If you don’t want to go to this effort, lots of company sell pigment powders by the jar, and you only need a couple colors. But I recommend at least looking at sets of artist pigments. They’re significantly cheaper than you’d expect. You can get a full set for the cost of just 2 or 3 jars of pigment powders, and the full set will give you get a massive variety of colors to work with.

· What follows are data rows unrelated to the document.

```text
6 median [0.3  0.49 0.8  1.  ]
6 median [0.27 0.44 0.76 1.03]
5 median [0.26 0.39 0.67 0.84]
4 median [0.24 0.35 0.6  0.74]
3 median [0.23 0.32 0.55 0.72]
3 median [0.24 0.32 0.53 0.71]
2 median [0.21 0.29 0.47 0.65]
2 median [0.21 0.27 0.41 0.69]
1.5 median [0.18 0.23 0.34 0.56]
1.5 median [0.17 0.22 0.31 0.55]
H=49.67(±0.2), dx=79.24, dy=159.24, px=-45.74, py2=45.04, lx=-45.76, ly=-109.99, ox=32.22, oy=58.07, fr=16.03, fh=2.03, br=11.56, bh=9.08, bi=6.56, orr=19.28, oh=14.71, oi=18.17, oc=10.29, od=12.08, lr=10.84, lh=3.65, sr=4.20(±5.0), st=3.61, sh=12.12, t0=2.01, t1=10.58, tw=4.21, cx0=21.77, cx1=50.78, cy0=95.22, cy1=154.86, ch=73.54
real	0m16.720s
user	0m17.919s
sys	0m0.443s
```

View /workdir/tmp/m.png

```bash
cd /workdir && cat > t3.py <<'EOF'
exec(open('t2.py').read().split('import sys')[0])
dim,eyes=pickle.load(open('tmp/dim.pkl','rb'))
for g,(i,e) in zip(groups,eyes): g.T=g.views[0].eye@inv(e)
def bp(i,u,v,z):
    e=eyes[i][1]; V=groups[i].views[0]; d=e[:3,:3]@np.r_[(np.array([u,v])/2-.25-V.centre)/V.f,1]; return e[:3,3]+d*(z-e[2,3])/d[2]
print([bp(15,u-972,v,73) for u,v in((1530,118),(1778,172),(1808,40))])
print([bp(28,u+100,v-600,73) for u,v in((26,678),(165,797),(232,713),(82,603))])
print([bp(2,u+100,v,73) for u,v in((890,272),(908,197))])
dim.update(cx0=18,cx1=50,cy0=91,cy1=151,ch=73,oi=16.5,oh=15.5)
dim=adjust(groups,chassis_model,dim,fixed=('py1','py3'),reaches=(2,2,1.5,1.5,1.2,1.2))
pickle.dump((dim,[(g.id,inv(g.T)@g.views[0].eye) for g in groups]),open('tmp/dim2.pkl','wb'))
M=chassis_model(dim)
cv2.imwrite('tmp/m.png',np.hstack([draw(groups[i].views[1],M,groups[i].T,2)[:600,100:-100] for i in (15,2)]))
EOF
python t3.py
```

I used very dusty, ashy colors on the ground and floors and added some orangey rust powder to the Aquila. I never use a varnish or fixative over my powders, knowing that they will shift and change over time, but I love the truly dusty look that it gives. Just have to handle them carefully!

Credit: Dylan

Note From the Editor
I’ve varnished powders before, so I can chime in with some advice. About 75% of the powder will “disappear” when you varnish it. It’ll get washed out and and lose that natural dusty look that you want to see when using powders. If you want to keep that dusty look, you’ll need to varnish it, then reapply powder, then varnish again, and repeat until you’re happy. It takes a long time, and even with that final layer of varnish down, you might still have some residual powder come loose over time.

Credit: Dylan

And that’s a wrap! A perfect ancient Imperial ruin, lost among the Ash Wastes, forgotten and broken. And by using similar sculpting techniques and colors on other terrain, this will be a perfect addition to the larger projects I have planned.

Final Thoughts

Though FutureProof Modular Terrain feels right at home in the Warhammer 40,000 universe, it’s always worth looking for ways to use it in other games. With little more than some simple conversions, sculpted foam, paint, and elbow grease; this ruin went from the grimdark battlefields of the distant future to one that’s right at home in the Ash Wastes of Necromunda. Just imagine what you could do with a little foam, spackle, and an afternoon. And if this guide sparked joy, check out FutureProof’s Kickstarter to get a set of your own terrain.

For myself, I ended up with a very cool, flavorful building in my Ash Wastes, ready for gangers clamber up and start blasting.